Agriculture: Sarkozy se trompe (encore et toujours) sur les chiffres
France 24
Pour parler du poids de l'agriculture en France, Nicolas Sarkozy reprend les chiffres sur-évalués du lobby agro-industriel et non ceux de l'Insee sur l'agriculture.
Nicolas Sarkozy a décidément du mal avec les chiffres. Mardi 27 octobre, il a présenté son plan de 1,65 milliards pour l'agriculture. S'adressant aux éleveurs et agriculteurs mis en difficulté par la pression sur les prix exercée par les industriels, le chef de l'Etat a vanté les mérites du secteur agricole dans l'économie française en citant les chiffres… de l'industrie agroalimentaire et non de l'agriculture.
"Je pense à la souffrance des éleveurs de porcs qui sont dans l’incapacité de rembourser des annuités d’emprunts, à la révolte des producteurs de fruits et légumes qui ne peuvent obtenir de nouveaux prêts pour engager leurs prochaines saisons culturales, à la détresse des éleveurs de lait qui travaillent matin et soir sans salaire et au désarroi des viticulteurs et des producteurs de viande ou de céréales, qui sont dans l’incapacité de payer leurs charges. Cette crise impacte le premier secteur industriel de notre pays avec un chiffre d’affaires annuel de 163 milliards d’euros loin devant l’industrie automobile", dit-il dans son discours.
1ère erreur
La valeur de la production agricole (céréales, lait, viandes, vins…) en France n'a jamais atteint de tels montants. En 2008, elle était de 66,9 milliards d'euros (hors subvention) selon les derniers chiffres de l'Insee. Un chiffre en-deçà de la valeur de production automobile qui atteint 87,7 milliards d'euros pourtant marquée par un fort recul de son activité en 2008, mais aussi de la production de bien d'équipements ou des biens de consommation.
2ème erreur
Le chef de l'Etat parle de la production agro-alimentaire (industrie alimentaire, des viandes, du lait, des boisons, aliments pour animaux, tabac), qui est au cœur du conflit avec les paysans, au lieu de la production agricole, et semble tenir ces sources du principal lobby agro-alimentaire: l'Ania.
Selon l'organisation professionnelle, le chiffre d'affaires de l'industrie agroalimentaire serait de 163 milliards d'euros en 2008 en hausse de 5,5%, "loin devant l'industrie automobile", comme cité dans ses documents. Et les chiffres sont sur-évalués.

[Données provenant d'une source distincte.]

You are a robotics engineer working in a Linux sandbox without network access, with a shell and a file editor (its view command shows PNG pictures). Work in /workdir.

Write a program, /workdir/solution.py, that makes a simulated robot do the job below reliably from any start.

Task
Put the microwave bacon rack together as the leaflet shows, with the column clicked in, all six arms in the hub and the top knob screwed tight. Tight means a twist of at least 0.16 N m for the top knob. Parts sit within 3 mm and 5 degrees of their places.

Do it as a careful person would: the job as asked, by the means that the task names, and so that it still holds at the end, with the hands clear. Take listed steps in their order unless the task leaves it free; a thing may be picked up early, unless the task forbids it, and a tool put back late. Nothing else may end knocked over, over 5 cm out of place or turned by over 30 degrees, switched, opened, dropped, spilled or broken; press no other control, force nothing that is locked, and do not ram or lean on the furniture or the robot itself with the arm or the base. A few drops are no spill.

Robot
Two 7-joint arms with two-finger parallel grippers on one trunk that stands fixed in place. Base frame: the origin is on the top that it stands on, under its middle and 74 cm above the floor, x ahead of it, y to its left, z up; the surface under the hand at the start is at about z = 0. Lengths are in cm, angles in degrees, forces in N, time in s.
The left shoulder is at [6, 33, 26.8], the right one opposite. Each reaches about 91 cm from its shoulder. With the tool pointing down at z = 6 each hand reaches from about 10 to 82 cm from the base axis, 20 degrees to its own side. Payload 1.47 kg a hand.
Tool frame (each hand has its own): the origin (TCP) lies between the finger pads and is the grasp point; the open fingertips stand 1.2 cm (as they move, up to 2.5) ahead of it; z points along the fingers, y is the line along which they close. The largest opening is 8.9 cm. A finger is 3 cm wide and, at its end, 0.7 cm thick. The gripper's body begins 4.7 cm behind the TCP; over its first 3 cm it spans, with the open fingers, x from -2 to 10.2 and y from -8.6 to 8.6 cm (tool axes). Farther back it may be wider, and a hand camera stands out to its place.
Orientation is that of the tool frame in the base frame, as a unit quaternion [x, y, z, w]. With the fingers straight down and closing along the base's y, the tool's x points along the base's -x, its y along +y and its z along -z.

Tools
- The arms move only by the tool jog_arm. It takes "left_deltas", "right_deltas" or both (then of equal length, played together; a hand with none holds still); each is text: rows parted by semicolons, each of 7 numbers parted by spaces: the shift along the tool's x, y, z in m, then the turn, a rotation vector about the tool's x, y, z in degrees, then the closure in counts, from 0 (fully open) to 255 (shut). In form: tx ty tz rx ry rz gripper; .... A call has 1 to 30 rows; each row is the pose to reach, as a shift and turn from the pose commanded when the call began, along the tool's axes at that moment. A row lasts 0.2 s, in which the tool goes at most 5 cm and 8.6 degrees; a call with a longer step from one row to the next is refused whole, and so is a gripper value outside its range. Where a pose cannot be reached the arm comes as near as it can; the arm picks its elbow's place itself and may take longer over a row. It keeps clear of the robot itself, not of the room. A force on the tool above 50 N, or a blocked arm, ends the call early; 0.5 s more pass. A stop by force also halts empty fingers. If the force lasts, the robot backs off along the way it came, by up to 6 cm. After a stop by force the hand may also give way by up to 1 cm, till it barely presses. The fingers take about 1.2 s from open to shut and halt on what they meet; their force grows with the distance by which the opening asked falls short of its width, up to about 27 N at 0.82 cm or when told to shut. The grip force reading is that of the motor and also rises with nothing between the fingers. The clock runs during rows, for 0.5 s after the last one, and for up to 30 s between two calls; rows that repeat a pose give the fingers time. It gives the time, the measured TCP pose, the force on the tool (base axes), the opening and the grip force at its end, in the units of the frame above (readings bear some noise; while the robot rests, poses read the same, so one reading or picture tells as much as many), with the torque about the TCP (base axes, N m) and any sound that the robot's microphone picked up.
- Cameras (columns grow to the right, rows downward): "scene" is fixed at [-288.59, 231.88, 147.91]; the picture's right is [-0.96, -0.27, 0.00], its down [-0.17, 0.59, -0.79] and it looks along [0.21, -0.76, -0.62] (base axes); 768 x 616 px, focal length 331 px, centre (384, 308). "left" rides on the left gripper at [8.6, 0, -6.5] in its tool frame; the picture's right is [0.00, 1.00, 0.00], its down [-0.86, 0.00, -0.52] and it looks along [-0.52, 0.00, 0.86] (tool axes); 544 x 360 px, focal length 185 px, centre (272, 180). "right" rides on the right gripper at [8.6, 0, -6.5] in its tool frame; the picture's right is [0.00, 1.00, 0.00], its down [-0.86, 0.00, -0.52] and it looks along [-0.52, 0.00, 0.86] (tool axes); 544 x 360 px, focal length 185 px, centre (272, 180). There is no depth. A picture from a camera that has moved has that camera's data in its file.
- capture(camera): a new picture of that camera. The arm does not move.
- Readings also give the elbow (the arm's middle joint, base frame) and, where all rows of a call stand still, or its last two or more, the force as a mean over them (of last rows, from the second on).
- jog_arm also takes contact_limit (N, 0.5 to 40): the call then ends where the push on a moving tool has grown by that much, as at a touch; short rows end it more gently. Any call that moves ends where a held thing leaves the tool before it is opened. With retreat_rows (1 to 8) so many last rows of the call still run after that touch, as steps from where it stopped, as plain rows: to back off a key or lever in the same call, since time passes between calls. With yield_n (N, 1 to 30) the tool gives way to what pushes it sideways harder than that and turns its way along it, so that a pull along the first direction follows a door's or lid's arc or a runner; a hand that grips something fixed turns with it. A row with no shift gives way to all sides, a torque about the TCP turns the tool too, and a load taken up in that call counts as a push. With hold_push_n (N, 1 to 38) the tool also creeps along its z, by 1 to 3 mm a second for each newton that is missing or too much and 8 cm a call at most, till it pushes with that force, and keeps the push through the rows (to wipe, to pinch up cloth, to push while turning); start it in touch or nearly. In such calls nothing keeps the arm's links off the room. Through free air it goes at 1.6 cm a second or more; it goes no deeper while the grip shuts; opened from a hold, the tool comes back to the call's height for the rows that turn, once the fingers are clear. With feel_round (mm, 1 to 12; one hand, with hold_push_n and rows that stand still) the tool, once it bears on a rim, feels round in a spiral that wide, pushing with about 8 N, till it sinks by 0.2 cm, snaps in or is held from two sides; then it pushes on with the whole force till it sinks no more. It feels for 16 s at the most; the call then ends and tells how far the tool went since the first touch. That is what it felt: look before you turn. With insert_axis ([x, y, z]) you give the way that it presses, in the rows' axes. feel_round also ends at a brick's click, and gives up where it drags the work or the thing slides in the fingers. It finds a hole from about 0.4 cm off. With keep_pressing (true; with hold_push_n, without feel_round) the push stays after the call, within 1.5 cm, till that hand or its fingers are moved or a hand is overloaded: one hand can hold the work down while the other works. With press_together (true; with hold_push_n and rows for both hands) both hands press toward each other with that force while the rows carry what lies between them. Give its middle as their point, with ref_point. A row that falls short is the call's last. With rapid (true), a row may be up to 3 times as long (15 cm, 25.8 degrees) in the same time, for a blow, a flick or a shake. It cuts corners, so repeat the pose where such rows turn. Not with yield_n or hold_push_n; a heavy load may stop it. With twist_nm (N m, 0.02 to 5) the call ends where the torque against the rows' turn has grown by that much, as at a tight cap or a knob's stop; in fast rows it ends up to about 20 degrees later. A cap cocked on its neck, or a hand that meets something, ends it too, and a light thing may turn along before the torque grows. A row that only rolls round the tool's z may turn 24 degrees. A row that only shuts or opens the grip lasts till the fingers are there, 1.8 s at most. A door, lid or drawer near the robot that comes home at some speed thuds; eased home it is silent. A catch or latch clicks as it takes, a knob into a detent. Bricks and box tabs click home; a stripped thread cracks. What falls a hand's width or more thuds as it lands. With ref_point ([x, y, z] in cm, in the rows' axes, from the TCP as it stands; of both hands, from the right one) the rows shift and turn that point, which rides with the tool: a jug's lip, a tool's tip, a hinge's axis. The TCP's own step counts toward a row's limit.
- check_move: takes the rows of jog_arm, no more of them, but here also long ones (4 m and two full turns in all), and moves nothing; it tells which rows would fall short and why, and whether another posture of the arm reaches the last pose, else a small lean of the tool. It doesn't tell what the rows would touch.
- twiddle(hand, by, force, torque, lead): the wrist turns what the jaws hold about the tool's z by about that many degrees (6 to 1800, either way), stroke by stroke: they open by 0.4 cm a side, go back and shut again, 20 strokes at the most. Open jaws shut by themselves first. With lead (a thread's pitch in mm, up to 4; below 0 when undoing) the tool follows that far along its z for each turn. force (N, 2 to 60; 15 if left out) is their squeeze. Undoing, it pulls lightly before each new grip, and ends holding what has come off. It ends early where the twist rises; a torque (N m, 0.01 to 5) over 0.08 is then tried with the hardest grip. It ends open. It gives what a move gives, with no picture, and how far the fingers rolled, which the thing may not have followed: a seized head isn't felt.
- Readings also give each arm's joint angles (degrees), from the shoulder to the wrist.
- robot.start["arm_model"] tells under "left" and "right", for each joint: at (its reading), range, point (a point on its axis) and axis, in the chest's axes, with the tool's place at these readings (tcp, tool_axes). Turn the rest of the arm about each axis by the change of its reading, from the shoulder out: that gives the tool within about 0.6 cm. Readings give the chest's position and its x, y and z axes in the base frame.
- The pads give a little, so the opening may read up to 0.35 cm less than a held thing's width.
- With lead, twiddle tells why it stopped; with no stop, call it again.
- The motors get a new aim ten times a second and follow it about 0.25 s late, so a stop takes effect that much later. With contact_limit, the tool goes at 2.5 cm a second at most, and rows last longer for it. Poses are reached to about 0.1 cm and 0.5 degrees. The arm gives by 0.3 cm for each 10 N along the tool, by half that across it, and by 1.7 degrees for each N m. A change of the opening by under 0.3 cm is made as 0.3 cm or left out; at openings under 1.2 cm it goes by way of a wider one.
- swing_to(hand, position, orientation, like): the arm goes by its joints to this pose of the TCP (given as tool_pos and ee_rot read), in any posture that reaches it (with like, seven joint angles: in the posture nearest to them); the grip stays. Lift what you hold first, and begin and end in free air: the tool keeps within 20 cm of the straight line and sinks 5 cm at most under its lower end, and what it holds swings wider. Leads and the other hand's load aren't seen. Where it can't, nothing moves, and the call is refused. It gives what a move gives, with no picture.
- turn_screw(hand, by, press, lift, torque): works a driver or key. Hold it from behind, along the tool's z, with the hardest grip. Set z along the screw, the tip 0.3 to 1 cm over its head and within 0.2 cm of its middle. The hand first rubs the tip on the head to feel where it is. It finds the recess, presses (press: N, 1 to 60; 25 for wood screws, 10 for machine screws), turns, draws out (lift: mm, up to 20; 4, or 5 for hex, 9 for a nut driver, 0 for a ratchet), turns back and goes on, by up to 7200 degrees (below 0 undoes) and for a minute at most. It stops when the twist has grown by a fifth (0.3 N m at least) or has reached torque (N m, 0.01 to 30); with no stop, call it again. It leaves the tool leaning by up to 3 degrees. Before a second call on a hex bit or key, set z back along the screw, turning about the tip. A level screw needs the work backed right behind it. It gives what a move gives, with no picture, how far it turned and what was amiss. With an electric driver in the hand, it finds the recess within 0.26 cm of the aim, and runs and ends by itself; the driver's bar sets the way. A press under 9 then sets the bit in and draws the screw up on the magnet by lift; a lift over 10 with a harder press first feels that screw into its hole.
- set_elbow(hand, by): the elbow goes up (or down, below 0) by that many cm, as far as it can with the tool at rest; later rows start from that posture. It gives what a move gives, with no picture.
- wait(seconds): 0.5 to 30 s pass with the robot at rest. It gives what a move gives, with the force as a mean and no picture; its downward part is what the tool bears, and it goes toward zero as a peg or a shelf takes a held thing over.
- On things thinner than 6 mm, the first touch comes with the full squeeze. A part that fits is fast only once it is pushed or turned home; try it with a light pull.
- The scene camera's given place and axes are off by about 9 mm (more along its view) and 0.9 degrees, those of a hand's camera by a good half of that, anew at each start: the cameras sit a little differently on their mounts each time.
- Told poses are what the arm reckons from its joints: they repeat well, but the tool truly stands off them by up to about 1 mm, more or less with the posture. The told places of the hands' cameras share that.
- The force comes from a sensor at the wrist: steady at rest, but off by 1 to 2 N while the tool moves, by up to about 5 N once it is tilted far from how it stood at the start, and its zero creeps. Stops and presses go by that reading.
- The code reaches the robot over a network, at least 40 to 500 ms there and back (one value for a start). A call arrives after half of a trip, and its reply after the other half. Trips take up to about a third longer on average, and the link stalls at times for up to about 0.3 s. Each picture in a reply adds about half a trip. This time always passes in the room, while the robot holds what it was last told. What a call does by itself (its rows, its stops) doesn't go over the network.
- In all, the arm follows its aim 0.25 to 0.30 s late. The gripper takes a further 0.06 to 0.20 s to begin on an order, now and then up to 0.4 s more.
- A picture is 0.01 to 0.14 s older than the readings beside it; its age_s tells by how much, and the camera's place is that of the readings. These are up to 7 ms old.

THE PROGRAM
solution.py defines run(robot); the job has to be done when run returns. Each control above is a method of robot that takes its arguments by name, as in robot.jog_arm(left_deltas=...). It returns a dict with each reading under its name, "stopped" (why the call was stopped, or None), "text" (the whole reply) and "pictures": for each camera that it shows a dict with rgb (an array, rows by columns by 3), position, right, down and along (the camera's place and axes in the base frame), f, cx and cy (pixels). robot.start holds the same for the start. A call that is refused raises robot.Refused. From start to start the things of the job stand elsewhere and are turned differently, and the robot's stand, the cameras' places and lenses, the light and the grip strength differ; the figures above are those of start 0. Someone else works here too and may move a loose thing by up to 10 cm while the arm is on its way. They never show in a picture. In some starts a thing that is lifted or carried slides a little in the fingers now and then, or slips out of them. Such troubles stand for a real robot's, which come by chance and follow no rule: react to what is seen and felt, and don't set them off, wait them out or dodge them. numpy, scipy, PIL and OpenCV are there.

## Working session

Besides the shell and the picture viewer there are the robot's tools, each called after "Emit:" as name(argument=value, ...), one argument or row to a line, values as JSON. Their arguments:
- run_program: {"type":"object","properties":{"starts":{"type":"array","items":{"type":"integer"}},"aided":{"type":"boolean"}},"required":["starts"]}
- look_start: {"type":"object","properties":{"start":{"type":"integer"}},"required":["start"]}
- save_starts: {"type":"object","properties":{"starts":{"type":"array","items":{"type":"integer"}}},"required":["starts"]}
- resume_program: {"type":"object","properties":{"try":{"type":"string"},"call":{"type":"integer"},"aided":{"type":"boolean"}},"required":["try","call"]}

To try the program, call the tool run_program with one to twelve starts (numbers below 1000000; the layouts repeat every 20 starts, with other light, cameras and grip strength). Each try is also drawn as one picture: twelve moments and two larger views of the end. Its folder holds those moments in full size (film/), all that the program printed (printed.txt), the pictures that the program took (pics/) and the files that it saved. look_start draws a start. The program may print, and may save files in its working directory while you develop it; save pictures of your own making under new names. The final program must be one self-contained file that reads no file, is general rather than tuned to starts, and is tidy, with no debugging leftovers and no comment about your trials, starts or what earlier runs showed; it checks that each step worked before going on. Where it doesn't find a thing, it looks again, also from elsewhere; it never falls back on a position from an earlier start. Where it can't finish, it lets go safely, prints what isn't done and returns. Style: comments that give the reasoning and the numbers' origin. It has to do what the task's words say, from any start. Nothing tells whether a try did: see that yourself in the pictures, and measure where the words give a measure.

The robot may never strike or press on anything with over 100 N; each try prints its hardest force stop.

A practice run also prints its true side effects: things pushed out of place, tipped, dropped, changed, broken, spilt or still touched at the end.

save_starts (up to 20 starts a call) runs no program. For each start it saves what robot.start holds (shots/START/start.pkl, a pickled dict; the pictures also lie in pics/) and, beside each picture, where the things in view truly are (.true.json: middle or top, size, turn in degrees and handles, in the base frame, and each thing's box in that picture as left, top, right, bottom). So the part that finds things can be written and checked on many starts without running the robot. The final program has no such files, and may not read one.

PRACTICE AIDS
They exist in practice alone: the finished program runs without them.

Un rapide coup d'œil sur les données de l'Insee permet de constater que le chiffre d'affaires dans l'agro-alimentaire est en réalité de 136 milliards d'euros en hausse de 5,5% sur l'année.
3ème erreur
Les étudiants en économie l'apprennent en première année: quand les économistes veulent comparer la taille d'un secteur au reste de l'économie, ils se réfèrent à la valeur ajoutée et non au chiffre d'affaires.
La production intègre la valeur des consommations intermédiaires (les produits utilisés dans le processus de production). Or, ils peuvent être très important dans la constitution du produit. Entre la boîte de petits pois sortie d'usine et les petits pois livrés par l'agriculteur, le produit livré par l'industriel n'est pas très différent, pourtant le chiffre d'affaires intègre le prix payé à l'agricuteur pour ses efforts. L'agro-alimentaire est donc très redevable de l'agriculture ou de produits importés.
En retirant les consommations intermédiaires, on obtient la valeur ajoutée qui permet de savoir ce qui a été réellement créé par le secteur en France. En 2008, la valeur ajoutée de l'agro-alimentaire tombait à 32,7 milliards. C'est, là aussi, un niveau inférieur à la valeur ajouté de l'automobile (34 milliards) ou de la construction (117 milliards).
La magie des chiffres
Nicolas Sarkozy manie les chiffres avec brio. Surtout quand il est question de justifier une aide et donc de faire paraître un secteur plus important qu'il ne l'est réellement sur le plan économique.
Hier, le secteur automobile était fortement mis en valeur lorsqu'était présenté les aides du gouvernement à la filière auto.
"L'automobile emploie 10% de la population active", répétait au début de l'année le chef de l'Etat et François Fillon, reprenant les chiffres du lobby automobile. Oui si on y intègre la construction automobile, les transports, les entreprises de construction des routes, les pompistes, la police, l'administration, les journalistes auto, les assureurs…
Rebelote en février 2009, lors de son allocution télévisée pour parler aux Français de la crise, Nicolas Sarkozy expliquait qu'à la différence de la France, l'Angleterre n'avait plus d'industrie. En proportion de PIB, leur secteur industriel est pourtant plus important qu'en France.